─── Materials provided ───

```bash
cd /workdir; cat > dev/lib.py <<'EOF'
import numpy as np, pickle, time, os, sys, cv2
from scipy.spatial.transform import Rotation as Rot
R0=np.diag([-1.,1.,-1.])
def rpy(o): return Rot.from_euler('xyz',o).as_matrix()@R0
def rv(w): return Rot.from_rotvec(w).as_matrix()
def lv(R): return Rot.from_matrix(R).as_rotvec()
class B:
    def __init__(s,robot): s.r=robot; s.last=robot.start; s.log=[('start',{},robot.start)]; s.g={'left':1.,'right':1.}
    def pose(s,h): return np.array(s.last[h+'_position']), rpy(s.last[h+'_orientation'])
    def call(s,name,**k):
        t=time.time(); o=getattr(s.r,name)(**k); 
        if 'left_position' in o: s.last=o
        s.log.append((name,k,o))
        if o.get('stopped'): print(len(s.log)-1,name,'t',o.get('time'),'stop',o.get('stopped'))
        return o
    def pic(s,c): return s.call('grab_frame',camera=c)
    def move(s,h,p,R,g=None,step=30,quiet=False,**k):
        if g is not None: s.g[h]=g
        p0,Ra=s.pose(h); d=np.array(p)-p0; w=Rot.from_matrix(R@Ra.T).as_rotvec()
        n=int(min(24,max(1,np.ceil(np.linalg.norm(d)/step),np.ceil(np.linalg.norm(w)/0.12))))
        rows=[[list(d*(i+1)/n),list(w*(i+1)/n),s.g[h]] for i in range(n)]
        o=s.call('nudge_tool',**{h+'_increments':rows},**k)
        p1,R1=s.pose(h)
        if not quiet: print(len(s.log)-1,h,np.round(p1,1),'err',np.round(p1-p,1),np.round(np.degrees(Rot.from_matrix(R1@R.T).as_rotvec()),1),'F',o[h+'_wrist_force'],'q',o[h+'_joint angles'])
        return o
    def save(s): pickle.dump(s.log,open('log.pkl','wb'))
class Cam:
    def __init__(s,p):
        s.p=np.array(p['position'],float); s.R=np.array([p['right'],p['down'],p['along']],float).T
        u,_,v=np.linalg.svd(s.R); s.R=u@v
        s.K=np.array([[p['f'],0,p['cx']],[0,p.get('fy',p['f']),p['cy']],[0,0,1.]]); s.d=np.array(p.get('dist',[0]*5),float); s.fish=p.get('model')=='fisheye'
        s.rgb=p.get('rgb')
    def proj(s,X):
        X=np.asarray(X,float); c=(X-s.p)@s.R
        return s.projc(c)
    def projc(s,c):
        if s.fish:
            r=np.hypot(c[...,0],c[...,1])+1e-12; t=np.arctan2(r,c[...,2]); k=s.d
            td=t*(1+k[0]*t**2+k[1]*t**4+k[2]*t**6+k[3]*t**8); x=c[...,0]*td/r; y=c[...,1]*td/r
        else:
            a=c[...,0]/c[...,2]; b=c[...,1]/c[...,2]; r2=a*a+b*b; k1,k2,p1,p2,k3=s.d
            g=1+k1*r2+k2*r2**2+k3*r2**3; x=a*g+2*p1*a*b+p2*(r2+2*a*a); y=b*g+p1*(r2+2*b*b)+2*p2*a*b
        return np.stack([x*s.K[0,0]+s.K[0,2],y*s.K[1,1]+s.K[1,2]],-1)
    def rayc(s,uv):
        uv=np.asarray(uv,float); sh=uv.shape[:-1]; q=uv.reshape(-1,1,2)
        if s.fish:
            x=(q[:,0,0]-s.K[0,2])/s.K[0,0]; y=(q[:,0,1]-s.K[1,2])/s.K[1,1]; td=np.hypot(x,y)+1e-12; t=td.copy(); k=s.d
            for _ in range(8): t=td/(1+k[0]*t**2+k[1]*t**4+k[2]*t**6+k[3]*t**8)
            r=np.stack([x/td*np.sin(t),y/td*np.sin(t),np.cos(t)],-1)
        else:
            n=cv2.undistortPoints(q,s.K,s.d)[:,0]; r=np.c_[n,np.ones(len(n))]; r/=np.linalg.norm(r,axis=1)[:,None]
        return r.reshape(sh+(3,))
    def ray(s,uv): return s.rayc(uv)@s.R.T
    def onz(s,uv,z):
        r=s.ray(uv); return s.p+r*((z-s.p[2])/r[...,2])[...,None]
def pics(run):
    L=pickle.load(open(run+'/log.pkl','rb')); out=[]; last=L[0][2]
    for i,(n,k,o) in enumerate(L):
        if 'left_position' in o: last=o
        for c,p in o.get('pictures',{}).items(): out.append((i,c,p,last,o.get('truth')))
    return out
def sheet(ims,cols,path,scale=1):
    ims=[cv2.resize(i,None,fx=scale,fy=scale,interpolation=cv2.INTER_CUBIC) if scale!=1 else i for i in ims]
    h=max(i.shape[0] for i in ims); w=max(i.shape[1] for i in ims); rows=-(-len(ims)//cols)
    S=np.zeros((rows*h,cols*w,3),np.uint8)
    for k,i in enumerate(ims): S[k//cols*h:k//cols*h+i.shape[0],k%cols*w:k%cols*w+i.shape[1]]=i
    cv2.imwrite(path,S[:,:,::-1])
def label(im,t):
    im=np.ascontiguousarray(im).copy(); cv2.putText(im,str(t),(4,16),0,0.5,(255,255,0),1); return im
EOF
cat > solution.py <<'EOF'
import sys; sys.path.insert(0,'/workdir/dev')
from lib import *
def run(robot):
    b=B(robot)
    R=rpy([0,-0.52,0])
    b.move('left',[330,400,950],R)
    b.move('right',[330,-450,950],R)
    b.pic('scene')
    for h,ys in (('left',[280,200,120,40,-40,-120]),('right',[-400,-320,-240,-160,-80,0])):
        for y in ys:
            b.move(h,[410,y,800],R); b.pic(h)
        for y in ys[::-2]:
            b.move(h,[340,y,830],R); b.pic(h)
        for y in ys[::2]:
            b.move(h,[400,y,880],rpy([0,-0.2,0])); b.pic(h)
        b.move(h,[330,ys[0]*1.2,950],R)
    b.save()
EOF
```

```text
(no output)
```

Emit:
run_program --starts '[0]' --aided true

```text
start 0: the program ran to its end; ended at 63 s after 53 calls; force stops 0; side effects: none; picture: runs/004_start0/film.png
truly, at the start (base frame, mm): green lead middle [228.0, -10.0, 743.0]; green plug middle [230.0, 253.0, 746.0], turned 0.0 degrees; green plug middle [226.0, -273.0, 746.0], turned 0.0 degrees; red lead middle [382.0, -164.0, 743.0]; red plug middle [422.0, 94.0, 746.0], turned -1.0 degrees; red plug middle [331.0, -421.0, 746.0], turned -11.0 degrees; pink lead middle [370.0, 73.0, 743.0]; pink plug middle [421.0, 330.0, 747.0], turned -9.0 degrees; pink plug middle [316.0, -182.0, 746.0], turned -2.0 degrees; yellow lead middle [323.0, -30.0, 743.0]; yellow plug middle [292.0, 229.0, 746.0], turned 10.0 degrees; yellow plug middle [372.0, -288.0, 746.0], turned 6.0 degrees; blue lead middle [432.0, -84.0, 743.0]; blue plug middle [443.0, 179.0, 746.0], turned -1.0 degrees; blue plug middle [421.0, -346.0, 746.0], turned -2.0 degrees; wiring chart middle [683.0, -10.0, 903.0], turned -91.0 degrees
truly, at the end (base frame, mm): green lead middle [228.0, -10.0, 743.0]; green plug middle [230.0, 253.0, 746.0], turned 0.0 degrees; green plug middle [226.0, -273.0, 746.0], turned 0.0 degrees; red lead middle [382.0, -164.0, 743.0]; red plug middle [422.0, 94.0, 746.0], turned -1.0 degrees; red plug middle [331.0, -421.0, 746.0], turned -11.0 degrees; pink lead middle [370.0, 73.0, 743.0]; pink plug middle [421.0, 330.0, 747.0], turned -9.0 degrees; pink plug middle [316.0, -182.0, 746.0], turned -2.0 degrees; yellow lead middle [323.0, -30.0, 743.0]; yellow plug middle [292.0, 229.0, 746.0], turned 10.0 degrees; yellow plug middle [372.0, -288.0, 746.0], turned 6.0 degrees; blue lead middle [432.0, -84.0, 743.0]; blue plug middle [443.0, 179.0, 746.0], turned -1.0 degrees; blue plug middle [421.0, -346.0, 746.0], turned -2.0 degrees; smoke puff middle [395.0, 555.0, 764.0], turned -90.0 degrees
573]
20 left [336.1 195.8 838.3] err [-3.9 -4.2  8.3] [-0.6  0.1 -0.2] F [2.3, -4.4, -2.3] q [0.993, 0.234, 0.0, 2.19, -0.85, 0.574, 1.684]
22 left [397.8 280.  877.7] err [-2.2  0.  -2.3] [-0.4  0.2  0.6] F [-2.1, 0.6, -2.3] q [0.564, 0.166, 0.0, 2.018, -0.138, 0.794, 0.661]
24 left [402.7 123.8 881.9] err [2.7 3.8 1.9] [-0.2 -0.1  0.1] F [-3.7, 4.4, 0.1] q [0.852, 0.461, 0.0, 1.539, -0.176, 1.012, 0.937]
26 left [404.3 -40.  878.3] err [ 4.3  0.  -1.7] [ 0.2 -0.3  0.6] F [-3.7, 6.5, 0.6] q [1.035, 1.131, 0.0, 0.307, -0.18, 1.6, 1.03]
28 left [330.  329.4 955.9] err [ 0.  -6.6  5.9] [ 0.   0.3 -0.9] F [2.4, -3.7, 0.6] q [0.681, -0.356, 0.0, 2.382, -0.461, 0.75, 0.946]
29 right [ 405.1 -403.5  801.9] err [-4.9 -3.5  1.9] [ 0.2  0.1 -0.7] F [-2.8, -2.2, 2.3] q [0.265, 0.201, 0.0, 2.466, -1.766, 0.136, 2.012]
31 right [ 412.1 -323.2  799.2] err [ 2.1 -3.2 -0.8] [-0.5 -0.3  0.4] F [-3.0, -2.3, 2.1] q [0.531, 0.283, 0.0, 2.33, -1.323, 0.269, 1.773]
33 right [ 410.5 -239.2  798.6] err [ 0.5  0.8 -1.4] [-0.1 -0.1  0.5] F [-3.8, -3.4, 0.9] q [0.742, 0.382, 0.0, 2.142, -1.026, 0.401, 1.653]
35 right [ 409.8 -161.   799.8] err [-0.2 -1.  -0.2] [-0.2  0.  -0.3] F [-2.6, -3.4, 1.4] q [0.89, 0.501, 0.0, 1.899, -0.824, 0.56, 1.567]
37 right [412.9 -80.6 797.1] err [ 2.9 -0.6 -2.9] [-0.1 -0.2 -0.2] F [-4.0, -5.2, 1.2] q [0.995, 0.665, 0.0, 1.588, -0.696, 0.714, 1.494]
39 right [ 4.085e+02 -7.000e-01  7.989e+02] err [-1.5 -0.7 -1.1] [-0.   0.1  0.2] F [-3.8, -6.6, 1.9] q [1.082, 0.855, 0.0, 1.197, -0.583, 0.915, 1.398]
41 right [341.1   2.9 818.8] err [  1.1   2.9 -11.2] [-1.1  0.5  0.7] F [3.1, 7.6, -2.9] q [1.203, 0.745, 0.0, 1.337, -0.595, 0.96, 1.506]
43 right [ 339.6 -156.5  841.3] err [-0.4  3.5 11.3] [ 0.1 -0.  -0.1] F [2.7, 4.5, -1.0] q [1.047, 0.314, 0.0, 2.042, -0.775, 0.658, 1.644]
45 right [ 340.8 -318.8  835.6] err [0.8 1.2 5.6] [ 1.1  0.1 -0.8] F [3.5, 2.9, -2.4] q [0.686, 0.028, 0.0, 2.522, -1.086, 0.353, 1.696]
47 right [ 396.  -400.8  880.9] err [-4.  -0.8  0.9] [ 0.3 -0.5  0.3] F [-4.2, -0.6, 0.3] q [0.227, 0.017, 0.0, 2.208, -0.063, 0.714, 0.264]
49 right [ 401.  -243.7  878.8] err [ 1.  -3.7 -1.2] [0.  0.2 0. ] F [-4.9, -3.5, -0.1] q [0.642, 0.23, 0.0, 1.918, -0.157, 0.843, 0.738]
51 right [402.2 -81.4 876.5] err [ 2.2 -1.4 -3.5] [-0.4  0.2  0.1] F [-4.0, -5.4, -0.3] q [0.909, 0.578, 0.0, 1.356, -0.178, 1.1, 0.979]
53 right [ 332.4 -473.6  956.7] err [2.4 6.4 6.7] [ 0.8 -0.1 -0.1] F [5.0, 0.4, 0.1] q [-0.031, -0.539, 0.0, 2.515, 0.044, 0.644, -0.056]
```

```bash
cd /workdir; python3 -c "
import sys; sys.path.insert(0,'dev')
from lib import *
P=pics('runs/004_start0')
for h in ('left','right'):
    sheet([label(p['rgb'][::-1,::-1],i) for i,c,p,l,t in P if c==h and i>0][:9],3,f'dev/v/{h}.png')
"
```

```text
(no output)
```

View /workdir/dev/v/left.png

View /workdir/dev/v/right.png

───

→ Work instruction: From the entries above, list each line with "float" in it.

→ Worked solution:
        s.p=np.array(p['position'],float); s.R=np.array([p['right'],p['down'],p['along']],float).T
        s.K=np.array([[p['f'],0,p['cx']],[0,p.get('fy',p['f']),p['cy']],[0,0,1.]]); s.d=np.array(p.get('dist',[0]*5),float); s.fish=p.get('model')=='fisheye'
        X=np.asarray(X,float); c=(X-s.p)@s.R
        uv=np.asarray(uv,float); sh=uv.shape[:-1]; q=uv.reshape(-1,1,2)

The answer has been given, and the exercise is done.